Publication: Ouyang et al. BioRxiv 2022
- 32

The BioImage Model Zoo is a community-driven resource that aims to make deep learning models for bioimage analysis more accessible, interoperable, and reusable. It provides a centralized platform for sharing standardized pre-trained models that can be easily deployed across different bioimage analysis software tools.

At the core of the BioImage Model Zoo is a standardized model description format that captures all the necessary metadata about a model, including details about the input and output data format, model architecture, pre-trained weight values, training data provenance, licensing, etc. This enables models from the Zoo to be portable across tools. The Zoo infrastructure and libraries handle automatically applying any prescribed pre- and post-processing steps defined for a model.

Models in the Zoo cover common bioimage analysis tasks like image segmentation, classification, restoration etc. for different imaging modalities. Each model comes bundled with example input and output data that users can test it on before deploying in their workflows.

The BioImage Model Zoo platform has three main components:

  1. Model repository: This is built on top of Zenodo and holds all the models along with their description metadata. Each model gets a unique ID and DOI. Models can be contributed by anyone but go through a curation process before public hosting.

  2. Website (bioimage.io): This provides the user-facing interface to search, browse and interact with models from the Zoo. Users can test models directly in the browser through the 'Test Run' interface powered by the BioEngine framework (see below). The website auto-generates an interactive model card for each model that summarizes its purpose, usage, training data etc.

  3. Developer tools and infrastructure: The Zoo provides Python and Java libraries to standardize model consumption and deployment across tools. The 'bioimageio.core' Python library handles all the steps for ingesting a model from the Zoo, running inference, and post-processing outputs. The BioEngine framework enables browser-based deployment of models, allowing users to test them through web applications.

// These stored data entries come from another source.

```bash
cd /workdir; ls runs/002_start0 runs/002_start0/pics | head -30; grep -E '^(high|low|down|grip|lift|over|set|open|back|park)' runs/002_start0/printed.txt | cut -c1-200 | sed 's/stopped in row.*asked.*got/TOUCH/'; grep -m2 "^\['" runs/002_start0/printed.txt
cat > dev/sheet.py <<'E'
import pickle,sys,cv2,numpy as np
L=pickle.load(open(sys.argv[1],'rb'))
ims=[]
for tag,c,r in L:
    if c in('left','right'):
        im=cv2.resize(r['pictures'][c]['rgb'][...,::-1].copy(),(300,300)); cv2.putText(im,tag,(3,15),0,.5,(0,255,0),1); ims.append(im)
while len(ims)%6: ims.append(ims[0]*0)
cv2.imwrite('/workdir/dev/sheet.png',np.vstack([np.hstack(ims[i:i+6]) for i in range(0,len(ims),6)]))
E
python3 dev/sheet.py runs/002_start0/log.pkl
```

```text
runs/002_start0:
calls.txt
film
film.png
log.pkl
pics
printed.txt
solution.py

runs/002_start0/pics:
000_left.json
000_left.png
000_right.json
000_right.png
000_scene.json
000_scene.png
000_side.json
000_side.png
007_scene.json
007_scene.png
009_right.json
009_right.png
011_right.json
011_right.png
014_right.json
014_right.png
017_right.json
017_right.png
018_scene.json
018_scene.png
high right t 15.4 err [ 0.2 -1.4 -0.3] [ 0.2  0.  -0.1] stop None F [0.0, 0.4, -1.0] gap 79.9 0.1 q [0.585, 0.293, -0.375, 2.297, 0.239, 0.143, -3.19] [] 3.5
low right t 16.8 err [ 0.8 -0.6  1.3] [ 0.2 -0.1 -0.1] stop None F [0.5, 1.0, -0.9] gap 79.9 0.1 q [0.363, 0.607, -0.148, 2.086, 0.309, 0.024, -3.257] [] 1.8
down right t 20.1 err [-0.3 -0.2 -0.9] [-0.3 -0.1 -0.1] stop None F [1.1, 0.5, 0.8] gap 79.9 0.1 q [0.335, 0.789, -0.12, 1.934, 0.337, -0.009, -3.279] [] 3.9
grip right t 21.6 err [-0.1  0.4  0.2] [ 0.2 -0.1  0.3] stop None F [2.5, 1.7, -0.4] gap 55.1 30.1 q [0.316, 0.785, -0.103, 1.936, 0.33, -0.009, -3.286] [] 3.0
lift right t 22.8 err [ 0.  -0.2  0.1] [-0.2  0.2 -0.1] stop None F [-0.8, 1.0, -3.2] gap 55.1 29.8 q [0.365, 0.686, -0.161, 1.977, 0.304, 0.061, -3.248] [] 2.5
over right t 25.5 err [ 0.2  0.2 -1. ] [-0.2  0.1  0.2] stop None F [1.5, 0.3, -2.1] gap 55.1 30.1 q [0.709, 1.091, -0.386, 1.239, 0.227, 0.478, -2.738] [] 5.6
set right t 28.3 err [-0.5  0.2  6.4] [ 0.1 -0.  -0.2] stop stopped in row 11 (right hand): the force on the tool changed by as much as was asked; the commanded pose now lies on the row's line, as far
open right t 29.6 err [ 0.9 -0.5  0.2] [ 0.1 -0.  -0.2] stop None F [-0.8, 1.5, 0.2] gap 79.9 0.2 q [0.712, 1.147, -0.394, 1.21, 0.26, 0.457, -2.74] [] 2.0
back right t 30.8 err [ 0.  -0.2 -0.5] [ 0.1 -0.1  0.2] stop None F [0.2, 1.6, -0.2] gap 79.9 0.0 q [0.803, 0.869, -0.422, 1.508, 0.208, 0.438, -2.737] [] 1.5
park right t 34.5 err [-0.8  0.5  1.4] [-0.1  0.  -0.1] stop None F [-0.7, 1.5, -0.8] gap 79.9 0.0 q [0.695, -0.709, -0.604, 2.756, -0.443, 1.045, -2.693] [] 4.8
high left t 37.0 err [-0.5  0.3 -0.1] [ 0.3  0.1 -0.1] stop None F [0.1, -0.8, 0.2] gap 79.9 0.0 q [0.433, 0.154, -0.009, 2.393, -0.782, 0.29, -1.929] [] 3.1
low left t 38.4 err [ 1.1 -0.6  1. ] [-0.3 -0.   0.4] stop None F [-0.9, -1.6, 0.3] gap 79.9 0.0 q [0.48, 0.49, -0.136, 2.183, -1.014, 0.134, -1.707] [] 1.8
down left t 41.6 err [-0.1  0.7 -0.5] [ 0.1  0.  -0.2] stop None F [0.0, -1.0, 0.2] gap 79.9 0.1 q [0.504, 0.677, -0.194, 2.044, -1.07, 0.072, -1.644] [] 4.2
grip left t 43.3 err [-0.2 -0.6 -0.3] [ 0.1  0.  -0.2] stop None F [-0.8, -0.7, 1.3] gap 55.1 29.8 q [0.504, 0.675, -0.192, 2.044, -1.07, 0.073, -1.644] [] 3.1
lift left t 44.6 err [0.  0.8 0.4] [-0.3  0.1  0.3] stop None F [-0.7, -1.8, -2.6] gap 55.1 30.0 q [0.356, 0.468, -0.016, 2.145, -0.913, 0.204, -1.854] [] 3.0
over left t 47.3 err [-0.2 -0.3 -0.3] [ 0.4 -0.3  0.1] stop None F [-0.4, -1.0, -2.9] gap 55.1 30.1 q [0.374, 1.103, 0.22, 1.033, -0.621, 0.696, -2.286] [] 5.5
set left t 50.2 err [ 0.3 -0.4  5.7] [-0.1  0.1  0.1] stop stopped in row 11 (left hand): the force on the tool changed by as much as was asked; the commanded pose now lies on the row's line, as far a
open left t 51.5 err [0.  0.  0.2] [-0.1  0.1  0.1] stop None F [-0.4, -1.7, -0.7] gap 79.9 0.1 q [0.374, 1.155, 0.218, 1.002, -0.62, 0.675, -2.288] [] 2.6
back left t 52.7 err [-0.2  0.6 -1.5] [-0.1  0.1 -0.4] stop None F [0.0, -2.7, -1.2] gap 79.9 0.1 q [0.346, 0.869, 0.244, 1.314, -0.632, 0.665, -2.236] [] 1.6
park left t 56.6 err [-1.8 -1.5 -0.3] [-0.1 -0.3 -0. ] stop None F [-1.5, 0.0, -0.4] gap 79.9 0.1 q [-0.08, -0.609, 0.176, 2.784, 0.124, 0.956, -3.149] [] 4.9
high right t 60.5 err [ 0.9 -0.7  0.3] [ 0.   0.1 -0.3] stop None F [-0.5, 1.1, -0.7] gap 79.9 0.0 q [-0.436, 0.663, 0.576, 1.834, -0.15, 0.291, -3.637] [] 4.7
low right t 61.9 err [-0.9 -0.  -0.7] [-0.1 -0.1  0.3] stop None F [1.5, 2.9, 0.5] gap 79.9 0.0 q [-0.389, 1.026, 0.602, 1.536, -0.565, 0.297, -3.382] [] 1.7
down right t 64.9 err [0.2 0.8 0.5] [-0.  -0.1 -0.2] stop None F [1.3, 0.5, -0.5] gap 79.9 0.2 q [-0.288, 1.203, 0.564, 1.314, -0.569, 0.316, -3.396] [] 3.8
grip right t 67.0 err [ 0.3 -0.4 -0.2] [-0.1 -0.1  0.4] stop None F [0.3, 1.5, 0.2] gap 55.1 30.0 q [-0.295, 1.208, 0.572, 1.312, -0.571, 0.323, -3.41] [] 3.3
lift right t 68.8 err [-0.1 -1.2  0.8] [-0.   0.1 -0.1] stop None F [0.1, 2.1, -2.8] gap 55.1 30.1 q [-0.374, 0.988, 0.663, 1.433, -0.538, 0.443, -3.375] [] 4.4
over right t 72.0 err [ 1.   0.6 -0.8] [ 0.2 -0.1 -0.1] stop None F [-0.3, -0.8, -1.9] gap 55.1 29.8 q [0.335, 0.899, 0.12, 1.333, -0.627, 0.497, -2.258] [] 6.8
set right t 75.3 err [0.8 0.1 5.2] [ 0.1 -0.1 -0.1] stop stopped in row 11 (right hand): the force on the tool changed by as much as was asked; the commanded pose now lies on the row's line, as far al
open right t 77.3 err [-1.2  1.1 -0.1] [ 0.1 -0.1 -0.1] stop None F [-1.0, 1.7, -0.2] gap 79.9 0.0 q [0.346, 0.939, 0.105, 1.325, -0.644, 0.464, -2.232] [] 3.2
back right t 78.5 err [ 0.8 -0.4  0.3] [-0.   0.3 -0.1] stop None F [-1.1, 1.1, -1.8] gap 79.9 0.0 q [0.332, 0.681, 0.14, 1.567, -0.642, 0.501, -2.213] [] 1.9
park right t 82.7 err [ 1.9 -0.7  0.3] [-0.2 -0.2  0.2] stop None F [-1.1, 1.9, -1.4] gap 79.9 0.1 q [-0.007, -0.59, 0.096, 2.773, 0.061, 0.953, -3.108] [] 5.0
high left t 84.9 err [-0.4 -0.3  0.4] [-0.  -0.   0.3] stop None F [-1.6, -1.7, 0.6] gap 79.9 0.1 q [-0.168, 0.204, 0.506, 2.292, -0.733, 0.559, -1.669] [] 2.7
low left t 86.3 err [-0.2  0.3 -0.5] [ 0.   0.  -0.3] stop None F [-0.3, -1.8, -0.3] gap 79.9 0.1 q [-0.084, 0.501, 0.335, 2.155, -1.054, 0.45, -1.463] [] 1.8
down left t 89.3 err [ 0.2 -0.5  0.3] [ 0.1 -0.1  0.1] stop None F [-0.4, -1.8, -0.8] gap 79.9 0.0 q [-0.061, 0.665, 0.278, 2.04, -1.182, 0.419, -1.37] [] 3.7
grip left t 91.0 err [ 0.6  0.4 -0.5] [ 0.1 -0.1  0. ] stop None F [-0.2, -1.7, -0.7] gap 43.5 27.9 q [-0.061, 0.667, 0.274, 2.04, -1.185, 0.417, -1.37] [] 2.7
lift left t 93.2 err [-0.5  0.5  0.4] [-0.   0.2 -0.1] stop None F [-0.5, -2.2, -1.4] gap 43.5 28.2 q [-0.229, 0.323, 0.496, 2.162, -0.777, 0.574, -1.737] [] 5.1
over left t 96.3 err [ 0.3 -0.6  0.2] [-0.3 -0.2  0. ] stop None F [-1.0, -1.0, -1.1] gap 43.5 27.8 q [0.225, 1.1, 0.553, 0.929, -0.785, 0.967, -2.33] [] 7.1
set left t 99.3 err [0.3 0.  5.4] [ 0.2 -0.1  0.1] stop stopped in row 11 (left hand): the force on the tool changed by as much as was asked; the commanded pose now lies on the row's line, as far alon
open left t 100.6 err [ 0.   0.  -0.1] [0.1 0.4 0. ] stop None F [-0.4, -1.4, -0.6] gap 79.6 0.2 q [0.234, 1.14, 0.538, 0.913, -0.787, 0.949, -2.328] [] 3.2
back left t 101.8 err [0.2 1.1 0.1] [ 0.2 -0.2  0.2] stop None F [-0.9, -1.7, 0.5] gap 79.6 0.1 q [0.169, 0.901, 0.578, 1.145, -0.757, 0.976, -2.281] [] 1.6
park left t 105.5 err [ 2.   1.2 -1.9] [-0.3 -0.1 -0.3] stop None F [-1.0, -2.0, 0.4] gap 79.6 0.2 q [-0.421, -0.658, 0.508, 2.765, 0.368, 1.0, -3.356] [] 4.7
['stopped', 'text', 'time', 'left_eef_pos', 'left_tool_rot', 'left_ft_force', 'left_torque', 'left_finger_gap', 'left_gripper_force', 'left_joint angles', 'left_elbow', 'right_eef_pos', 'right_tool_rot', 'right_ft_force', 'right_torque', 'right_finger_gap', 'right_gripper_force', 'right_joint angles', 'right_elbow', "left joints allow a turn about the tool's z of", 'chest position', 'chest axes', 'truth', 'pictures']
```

Additionally, the Zoo has partnered with several bioimage analysis tools like ilastik, QuPath, ImageJ, StarDist etc. to ensure seamless integration. These tools can directly access Zoo models using the standardized libraries and formats. The Zoo also stores links between models, their training datasets and notebooks to ensure transparency and reproducibility.

To contribute a model, users can upload its description metadata and weights to a Zenodo record through the bioimage.io website or programmatically using the Python developer libraries. The infrastructure automatically handles assigning a unique ID, testing the model, and integrating it into the Zoo through a curation process. The aim is to support FAIR (Findable, Accessible, Interoperable and Reusable) sharing of deep learning models for bioimage analysis.

The BioImage Model Zoo aims to accelerate the adoption of AI-based techniques in bioimage analysis by providing a community platform for sharing pre-trained models across tools. It handles all the complexities behind model standardization, testing, and deployment through a transparent infrastructure centered around the model metadata format. By integrating with multiple analysis software tools, it allows bench biologists to easily access state-of-the-art deep learning solutions.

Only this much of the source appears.